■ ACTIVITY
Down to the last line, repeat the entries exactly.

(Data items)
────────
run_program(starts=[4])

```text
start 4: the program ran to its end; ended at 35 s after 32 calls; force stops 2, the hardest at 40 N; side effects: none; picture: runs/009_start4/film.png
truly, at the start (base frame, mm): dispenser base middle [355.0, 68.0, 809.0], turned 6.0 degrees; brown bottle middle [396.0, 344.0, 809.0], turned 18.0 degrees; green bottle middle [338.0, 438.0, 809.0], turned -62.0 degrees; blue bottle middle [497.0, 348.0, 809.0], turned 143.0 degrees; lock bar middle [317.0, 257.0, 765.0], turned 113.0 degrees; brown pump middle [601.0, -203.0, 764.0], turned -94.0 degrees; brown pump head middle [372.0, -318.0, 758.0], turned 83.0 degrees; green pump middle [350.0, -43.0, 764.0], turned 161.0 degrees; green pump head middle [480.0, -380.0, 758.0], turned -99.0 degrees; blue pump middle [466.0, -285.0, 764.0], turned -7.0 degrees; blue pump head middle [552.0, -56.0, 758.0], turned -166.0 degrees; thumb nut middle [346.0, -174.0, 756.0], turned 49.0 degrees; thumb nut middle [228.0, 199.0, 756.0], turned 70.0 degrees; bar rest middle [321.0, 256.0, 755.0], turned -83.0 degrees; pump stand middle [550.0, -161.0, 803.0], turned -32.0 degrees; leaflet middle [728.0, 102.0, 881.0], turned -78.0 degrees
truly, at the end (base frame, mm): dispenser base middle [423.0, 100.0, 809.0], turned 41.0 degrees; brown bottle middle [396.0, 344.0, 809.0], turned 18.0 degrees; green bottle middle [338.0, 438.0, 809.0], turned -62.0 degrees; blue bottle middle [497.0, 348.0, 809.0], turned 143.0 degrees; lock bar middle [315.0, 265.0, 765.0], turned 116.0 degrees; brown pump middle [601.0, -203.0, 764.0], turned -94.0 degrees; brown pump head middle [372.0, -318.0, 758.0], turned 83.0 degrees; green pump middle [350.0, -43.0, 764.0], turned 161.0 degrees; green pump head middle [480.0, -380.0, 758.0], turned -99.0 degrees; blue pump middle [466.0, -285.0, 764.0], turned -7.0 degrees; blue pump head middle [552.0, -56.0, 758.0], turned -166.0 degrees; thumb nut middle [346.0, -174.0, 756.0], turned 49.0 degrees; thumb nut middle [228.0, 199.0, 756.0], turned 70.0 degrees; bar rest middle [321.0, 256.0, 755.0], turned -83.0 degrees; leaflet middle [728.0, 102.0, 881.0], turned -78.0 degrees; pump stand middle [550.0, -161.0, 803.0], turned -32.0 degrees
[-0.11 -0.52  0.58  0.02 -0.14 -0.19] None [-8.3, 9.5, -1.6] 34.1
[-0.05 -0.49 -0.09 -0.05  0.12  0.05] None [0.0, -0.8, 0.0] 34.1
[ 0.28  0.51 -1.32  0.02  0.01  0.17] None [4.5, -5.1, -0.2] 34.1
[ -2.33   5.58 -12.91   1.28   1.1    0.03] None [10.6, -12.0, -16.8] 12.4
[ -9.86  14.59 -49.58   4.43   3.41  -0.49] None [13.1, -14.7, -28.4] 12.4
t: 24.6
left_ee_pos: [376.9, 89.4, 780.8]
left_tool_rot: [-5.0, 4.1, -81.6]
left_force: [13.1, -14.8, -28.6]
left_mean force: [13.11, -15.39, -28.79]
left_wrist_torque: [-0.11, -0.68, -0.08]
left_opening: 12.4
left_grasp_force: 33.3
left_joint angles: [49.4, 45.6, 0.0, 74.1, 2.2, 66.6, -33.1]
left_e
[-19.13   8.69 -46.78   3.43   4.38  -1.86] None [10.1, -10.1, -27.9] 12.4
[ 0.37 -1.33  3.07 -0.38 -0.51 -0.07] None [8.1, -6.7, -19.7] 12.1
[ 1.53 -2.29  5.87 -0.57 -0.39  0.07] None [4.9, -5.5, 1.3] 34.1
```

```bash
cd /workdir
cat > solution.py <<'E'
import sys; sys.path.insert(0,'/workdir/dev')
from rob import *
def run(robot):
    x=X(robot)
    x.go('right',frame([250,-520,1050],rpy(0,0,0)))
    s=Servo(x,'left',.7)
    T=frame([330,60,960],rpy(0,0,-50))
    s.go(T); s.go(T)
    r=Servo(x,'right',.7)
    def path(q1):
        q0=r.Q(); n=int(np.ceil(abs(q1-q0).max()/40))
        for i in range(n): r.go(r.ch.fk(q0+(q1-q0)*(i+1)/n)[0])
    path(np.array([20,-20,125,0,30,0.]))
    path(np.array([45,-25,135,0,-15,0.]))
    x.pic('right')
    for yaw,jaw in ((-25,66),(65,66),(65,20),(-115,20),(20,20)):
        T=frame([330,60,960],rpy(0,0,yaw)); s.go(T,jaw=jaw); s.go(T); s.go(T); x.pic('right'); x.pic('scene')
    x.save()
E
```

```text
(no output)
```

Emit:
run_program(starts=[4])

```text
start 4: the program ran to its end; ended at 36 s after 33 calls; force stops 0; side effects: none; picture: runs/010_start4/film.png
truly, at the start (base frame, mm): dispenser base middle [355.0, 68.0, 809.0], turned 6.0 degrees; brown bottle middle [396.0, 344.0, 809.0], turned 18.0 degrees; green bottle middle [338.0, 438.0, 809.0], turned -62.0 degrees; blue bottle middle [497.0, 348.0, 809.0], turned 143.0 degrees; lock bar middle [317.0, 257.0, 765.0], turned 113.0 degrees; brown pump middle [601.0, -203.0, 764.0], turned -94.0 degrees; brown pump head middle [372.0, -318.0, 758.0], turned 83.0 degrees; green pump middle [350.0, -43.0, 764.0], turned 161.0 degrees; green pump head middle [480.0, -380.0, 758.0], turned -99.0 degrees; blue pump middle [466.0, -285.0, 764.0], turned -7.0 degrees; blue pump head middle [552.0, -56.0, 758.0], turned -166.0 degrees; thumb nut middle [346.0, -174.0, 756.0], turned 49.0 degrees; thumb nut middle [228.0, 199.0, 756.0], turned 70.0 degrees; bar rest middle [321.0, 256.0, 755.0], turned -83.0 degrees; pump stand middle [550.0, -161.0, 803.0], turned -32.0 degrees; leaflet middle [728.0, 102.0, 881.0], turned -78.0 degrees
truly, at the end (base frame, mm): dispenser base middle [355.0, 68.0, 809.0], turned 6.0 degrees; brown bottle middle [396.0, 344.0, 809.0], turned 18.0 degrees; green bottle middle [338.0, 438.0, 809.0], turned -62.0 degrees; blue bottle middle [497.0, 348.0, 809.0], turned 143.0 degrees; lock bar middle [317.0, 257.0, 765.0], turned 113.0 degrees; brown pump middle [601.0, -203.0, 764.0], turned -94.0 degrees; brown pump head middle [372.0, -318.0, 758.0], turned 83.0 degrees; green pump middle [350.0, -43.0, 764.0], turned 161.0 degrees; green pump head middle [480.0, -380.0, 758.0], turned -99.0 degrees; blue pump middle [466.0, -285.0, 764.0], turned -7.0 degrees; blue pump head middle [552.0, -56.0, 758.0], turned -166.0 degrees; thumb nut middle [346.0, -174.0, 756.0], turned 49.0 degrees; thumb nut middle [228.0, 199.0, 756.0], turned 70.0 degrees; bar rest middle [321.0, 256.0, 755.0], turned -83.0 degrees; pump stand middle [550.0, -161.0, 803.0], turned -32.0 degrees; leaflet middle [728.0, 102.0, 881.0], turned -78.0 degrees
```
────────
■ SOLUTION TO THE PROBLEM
run_program(starts=[4])

```text
start 4: the program ran to its end; ended at 35 s after 32 calls; force stops 2, the hardest at 40 N; side effects: none; picture: runs/009_start4/film.png
truly, at the start (base frame, mm): dispenser base middle [355.0, 68.0, 809.0], turned 6.0 degrees; brown bottle middle [396.0, 344.0, 809.0], turned 18.0 degrees; green bottle middle [338.0, 438.0, 809.0], turned -62.0 degrees; blue bottle middle [497.0, 348.0, 809.0], turned 143.0 degrees; lock bar middle [317.0, 257.0, 765.0], turned 113.0 degrees; brown pump middle [601.0, -203.0, 764.0], turned -94.0 degrees; brown pump head middle [372.0, -318.0, 758.0], turned 83.0 degrees; green pump middle [350.0, -43.0, 764.0], turned 161.0 degrees; green pump head middle [480.0, -380.0, 758.0], turned -99.0 degrees; blue pump middle [466.0, -285.0, 764.0], turned -7.0 degrees; blue pump head middle [552.0, -56.0, 758.0], turned -166.0 degrees; thumb nut middle [346.0, -174.0, 756.0], turned 49.0 degrees; thumb nut middle [228.0, 199.0, 756.0], turned 70.0 degrees; bar rest middle [321.0, 256.0, 755.0], turned -83.0 degrees; pump stand middle [550.0, -161.0, 803.0], turned -32.0 degrees; leaflet middle [728.0, 102.0, 881.0], turned -78.0 degrees
truly, at the end (base frame, mm): dispenser base middle [423.0, 100.0, 809.0], turned 41.0 degrees; brown bottle middle [396.0, 344.0, 809.0], turned 18.0 degrees; green bottle middle [338.0, 438.0, 809.0], turned -62.0 degrees; blue bottle middle [497.0, 348.0, 809.0], turned 143.0 degrees; lock bar middle [315.0, 265.0, 765.0], turned 116.0 degrees; brown pump middle [601.0, -203.0, 764.0], turned -94.0 degrees; brown pump head middle [372.0, -318.0, 758.0], turned 83.0 degrees; green pump middle [350.0, -43.0, 764.0], turned 161.0 degrees; green pump head middle [480.0, -380.0, 758.0], turned -99.0 degrees; blue pump middle [466.0, -285.0, 764.0], turned -7.0 degrees; blue pump head middle [552.0, -56.0, 758.0], turned -166.0 degrees; thumb nut middle [346.0, -174.0, 756.0], turned 49.0 degrees; thumb nut middle [228.0, 199.0, 756.0], turned 70.0 degrees; bar rest middle [321.0, 256.0, 755.0], turned -83.0 degrees; leaflet middle [728.0, 102.0, 881.0], turned -78.0 degrees; pump stand middle [550.0, -161.0, 803.0], turned -32.0 degrees
[-0.11 -0.52  0.58  0.02 -0.14 -0.19] None [-8.3, 9.5, -1.6] 34.1
[-0.05 -0.49 -0.09 -0.05  0.12  0.05] None [0.0, -0.8, 0.0] 34.1
[ 0.28  0.51 -1.32  0.02  0.01  0.17] None [4.5, -5.1, -0.2] 34.1
[ -2.33   5.58 -12.91   1.28   1.1    0.03] None [10.6, -12.0, -16.8] 12.4
[ -9.86  14.59 -49.58   4.43   3.41  -0.49] None [13.1, -14.7, -28.4] 12.4
t: 24.6
left_ee_pos: [376.9, 89.4, 780.8]
left_tool_rot: [-5.0, 4.1, -81.6]
left_force: [13.1, -14.8, -28.6]
left_mean force: [13.11, -15.39, -28.79]
left_wrist_torque: [-0.11, -0.68, -0.08]
left_opening: 12.4
left_grasp_force: 33.3
left_joint angles: [49.4, 45.6, 0.0, 74.1, 2.2, 66.6, -33.1]
left_e
[-19.13   8.69 -46.78   3.43   4.38  -1.86] None [10.1, -10.1, -27.9] 12.4
[ 0.37 -1.33  3.07 -0.38 -0.51 -0.07] None [8.1, -6.7, -19.7] 12.1
[ 1.53 -2.29  5.87 -0.57 -0.39  0.07] None [4.9, -5.5, 1.3] 34.1
```

```bash
cd /workdir
cat > solution.py <<'E'
import sys; sys.path.insert(0,'/workdir/dev')
from rob import *
def run(robot):
    x=X(robot)
    x.go('right',frame([250,-520,1050],rpy(0,0,0)))
    s=Servo(x,'left',.7)
    T=frame([330,60,960],rpy(0,0,-50))
    s.go(T); s.go(T)
    r=Servo(x,'right',.7)
    def path(q1):
        q0=r.Q(); n=int(np.ceil(abs(q1-q0).max()/40))
        for i in range(n): r.go(r.ch.fk(q0+(q1-q0)*(i+1)/n)[0])
    path(np.array([20,-20,125,0,30,0.]))
    path(np.array([45,-25,135,0,-15,0.]))
    x.pic('right')
    for yaw,jaw in ((-25,66),(65,66),(65,20),(-115,20),(20,20)):
        T=frame([330,60,960],rpy(0,0,yaw)); s.go(T,jaw=jaw); s.go(T); s.go(T); x.pic('right'); x.pic('scene')
    x.save()
E
```

```text
(no output)
```

Emit:
run_program(starts=[4])

```text
start 4: the program ran to its end; ended at 36 s after 33 calls; force stops 0; side effects: none; picture: runs/010_start4/film.png
truly, at the start (base frame, mm): dispenser base middle [355.0, 68.0, 809.0], turned 6.0 degrees; brown bottle middle [396.0, 344.0, 809.0], turned 18.0 degrees; green bottle middle [338.0, 438.0, 809.0], turned -62.0 degrees; blue bottle middle [497.0, 348.0, 809.0], turned 143.0 degrees; lock bar middle [317.0, 257.0, 765.0], turned 113.0 degrees; brown pump middle [601.0, -203.0, 764.0], turned -94.0 degrees; brown pump head middle [372.0, -318.0, 758.0], turned 83.0 degrees; green pump middle [350.0, -43.0, 764.0], turned 161.0 degrees; green pump head middle [480.0, -380.0, 758.0], turned -99.0 degrees; blue pump middle [466.0, -285.0, 764.0], turned -7.0 degrees; blue pump head middle [552.0, -56.0, 758.0], turned -166.0 degrees; thumb nut middle [346.0, -174.0, 756.0], turned 49.0 degrees; thumb nut middle [228.0, 199.0, 756.0], turned 70.0 degrees; bar rest middle [321.0, 256.0, 755.0], turned -83.0 degrees; pump stand middle [550.0, -161.0, 803.0], turned -32.0 degrees; leaflet middle [728.0, 102.0, 881.0], turned -78.0 degrees
truly, at the end (base frame, mm): dispenser base middle [355.0, 68.0, 809.0], turned 6.0 degrees; brown bottle middle [396.0, 344.0, 809.0], turned 18.0 degrees; green bottle middle [338.0, 438.0, 809.0], turned -62.0 degrees; blue bottle middle [497.0, 348.0, 809.0], turned 143.0 degrees; lock bar middle [317.0, 257.0, 765.0], turned 113.0 degrees; brown pump middle [601.0, -203.0, 764.0], turned -94.0 degrees; brown pump head middle [372.0, -318.0, 758.0], turned 83.0 degrees; green pump middle [350.0, -43.0, 764.0], turned 161.0 degrees; green pump head middle [480.0, -380.0, 758.0], turned -99.0 degrees; blue pump middle [466.0, -285.0, 764.0], turned -7.0 degrees; blue pump head middle [552.0, -56.0, 758.0], turned -166.0 degrees; thumb nut middle [346.0, -174.0, 756.0], turned 49.0 degrees; thumb nut middle [228.0, 199.0, 756.0], turned 70.0 degrees; bar rest middle [321.0, 256.0, 755.0], turned -83.0 degrees; pump stand middle [550.0, -161.0, 803.0], turned -32.0 degrees; leaflet middle [728.0, 102.0, 881.0], turned -78.0 degrees
```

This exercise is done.